Apparently the new twitter debate is about how much you need languages as an historian. Like most people who got a history PhD but had zero aptitude for learning new languages (& horrible HS experiences of the same), I have mixed feelings about this.
I shifted to being a history major partway through college & after swearing off ever taking another language class, since my HS Spanish was perhaps my worst academic experience ever. Because of this, I have never lost a sense of playing catch up with my language skills.
So between my third and fourth years of college I took an intensive Latin summer program. It was not for me. I ended up retaking Latin from scratch, starting with two semesters at a great community college, then two semesters at a very expensive private university.
My Latin is Good Enough, meaning I can take a translation, find the corresponding Latin, and figure out if the translation is good enough for the purposes of my argument. Thankfully there are lots of good translations out there to work with, & you can work a whole career that way
Do I wish my Latin was good enough that I could sit down and just read the original Latin? Of course. Is that ever likely to happen? No. Is that fine? For me, it is.
You do need the language. You don't need fluency.
Considering how many articles I've read arguing over how to define what being able to read in the Middle Ages actually meant, I find it a bit odd that there are language purists. Seems to me to be a bit of myopia within the field, but whatever.
I sincerely wish my Old English was better. I only had one semester of it in grad school because that was all that was available. If I hadn't already had years of Latin & German, & a very understanding adviser, I would not have passed that language exam.
But again, I can work backwords through a translation to make an argument. For the kind of arguments I am making as an historian, that is Good Enough. I wish it were better, but again, fluency is not necessary to be an historian of the period.
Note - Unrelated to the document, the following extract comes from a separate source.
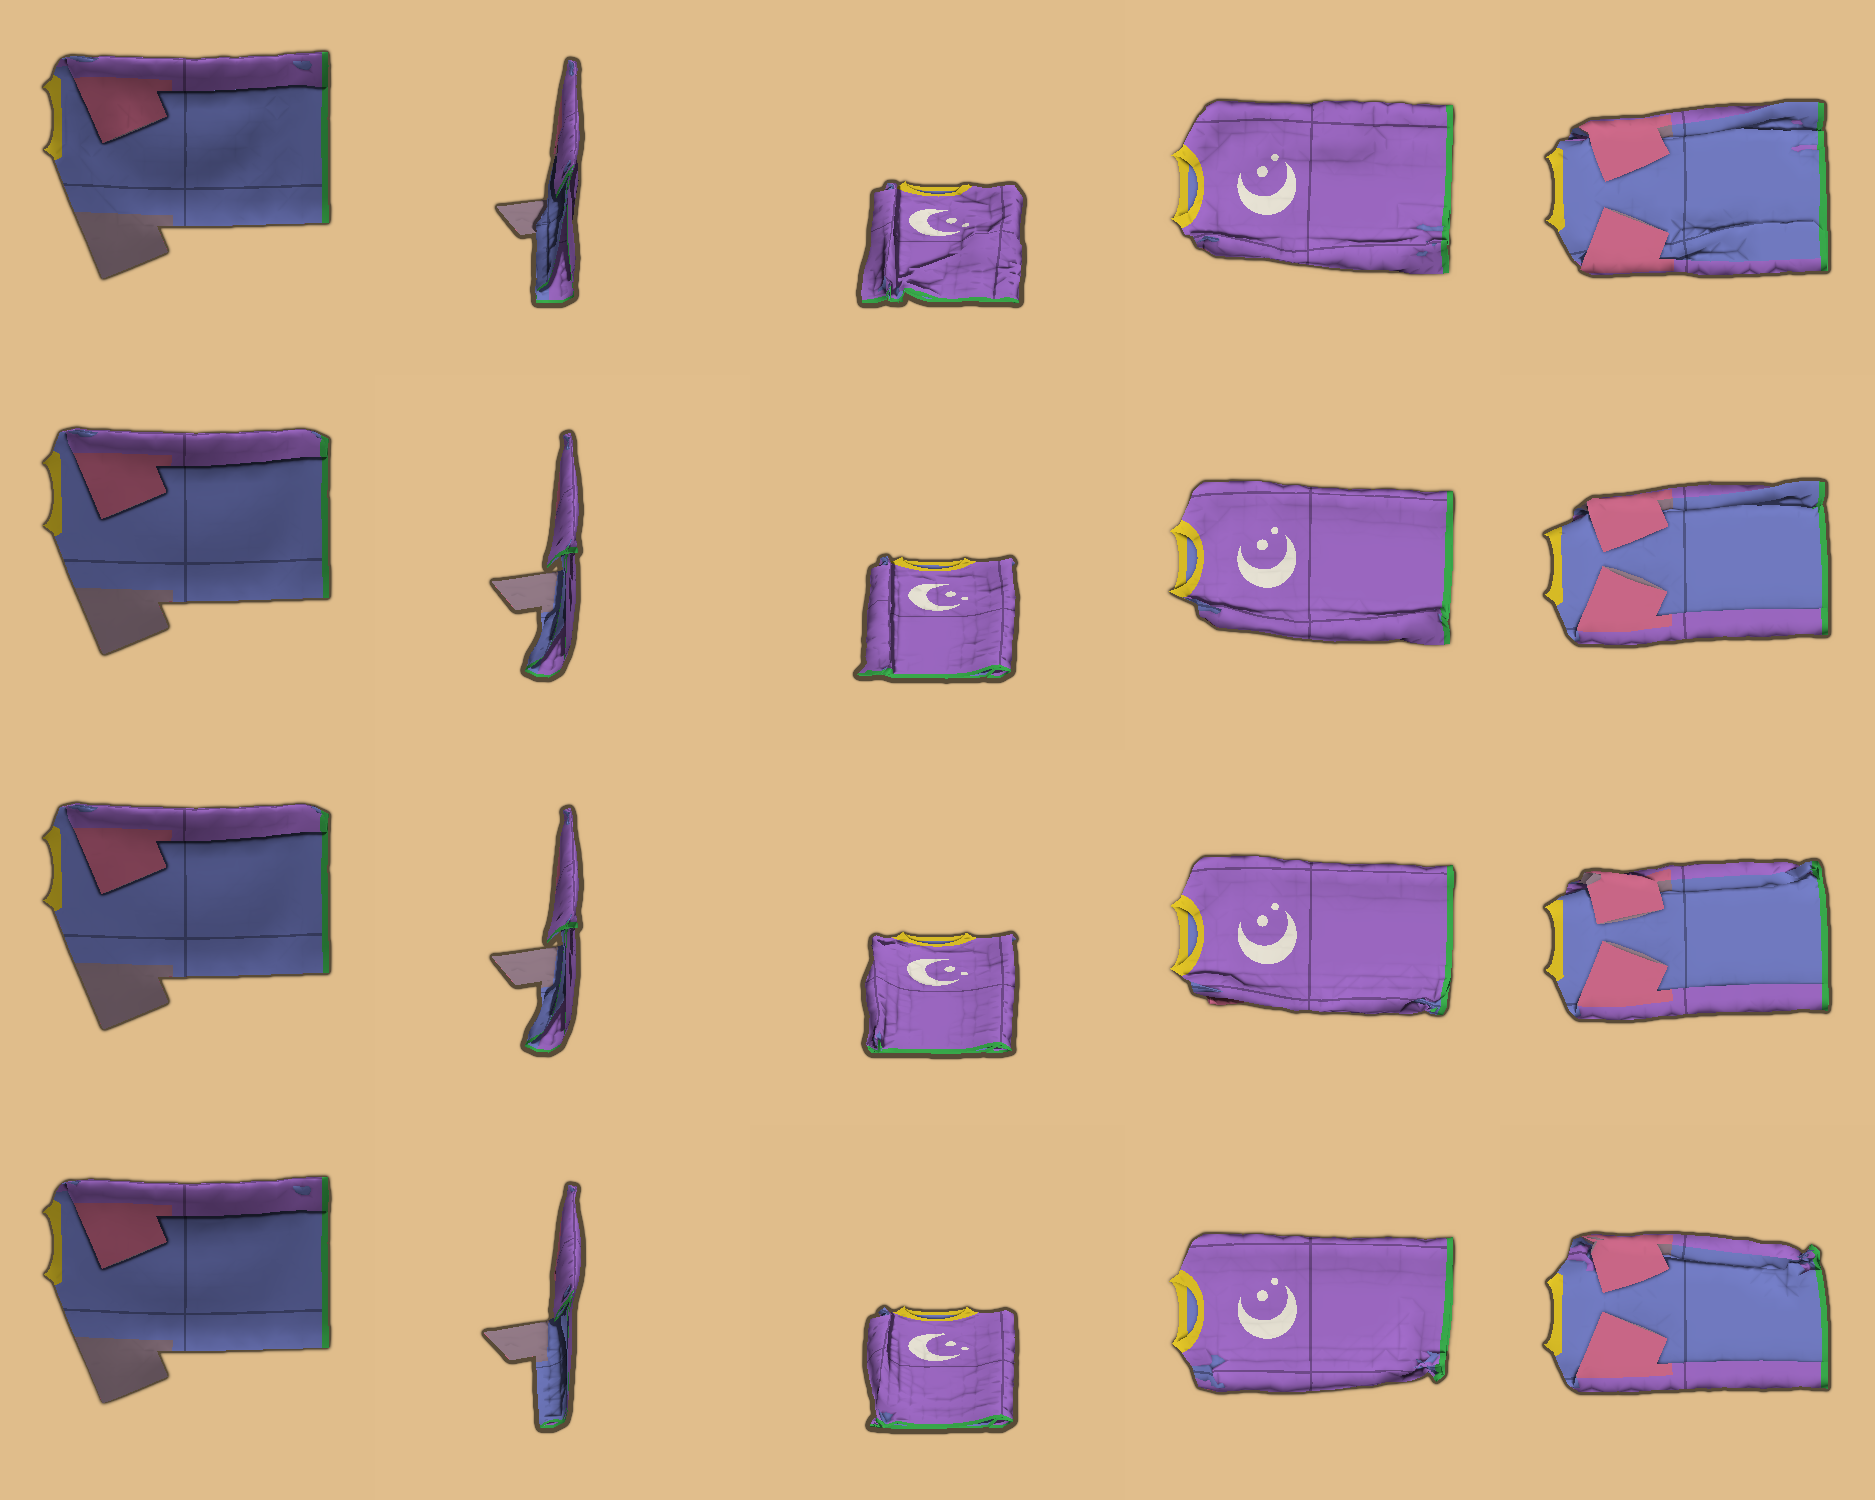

Now here's where it gets tricky: my years (and years) of German language classes were a waste of time. Well, they helped a little when I was learning OE, but otherwise? A waste of time and a lot of money.
Yes, I passed the German exam on the first try (I am proud of that, the examiner at my program was notoriously hard). But I can't read German scholarship. At my peak I could have a decent, if slow conversation in German, and could read for pleasure. But academic German is brutal.
Let me give you a sense: my partner was a German lit major who took over a decade of German, including two study abroads in HS. She wrote complex papers in German.
And she can barely get through a paragraph of one of my academic medieval articles in German in an hour.
Academic German might as well be another language, as my native-speaking Berlitz instructor informed me. Most of the key terms aren't in the dictionary, and even the grammar is different. My partner would just tell me what the literal meanings of the compound words were & move on
I had to pass that German exam, so I guess it was useful in that way, but I never use my German. I wish I could read German scholarship, but ultimately, there's enough English language scholarship that I effectively don't have to. Horribly linguo-centric, but no less true for it.
So what this long diversion from grading comes down to: yes, you need some familiarity with your primary source languages to be an historian, but you don't need to be fluent, or even close. Secondary source languages are both useful & a noble ideal, but not required in all fields
How much you need the language skills as an historian is going to depend on what your research is.
And it is absolutely fine to tailor your research based on your language skills.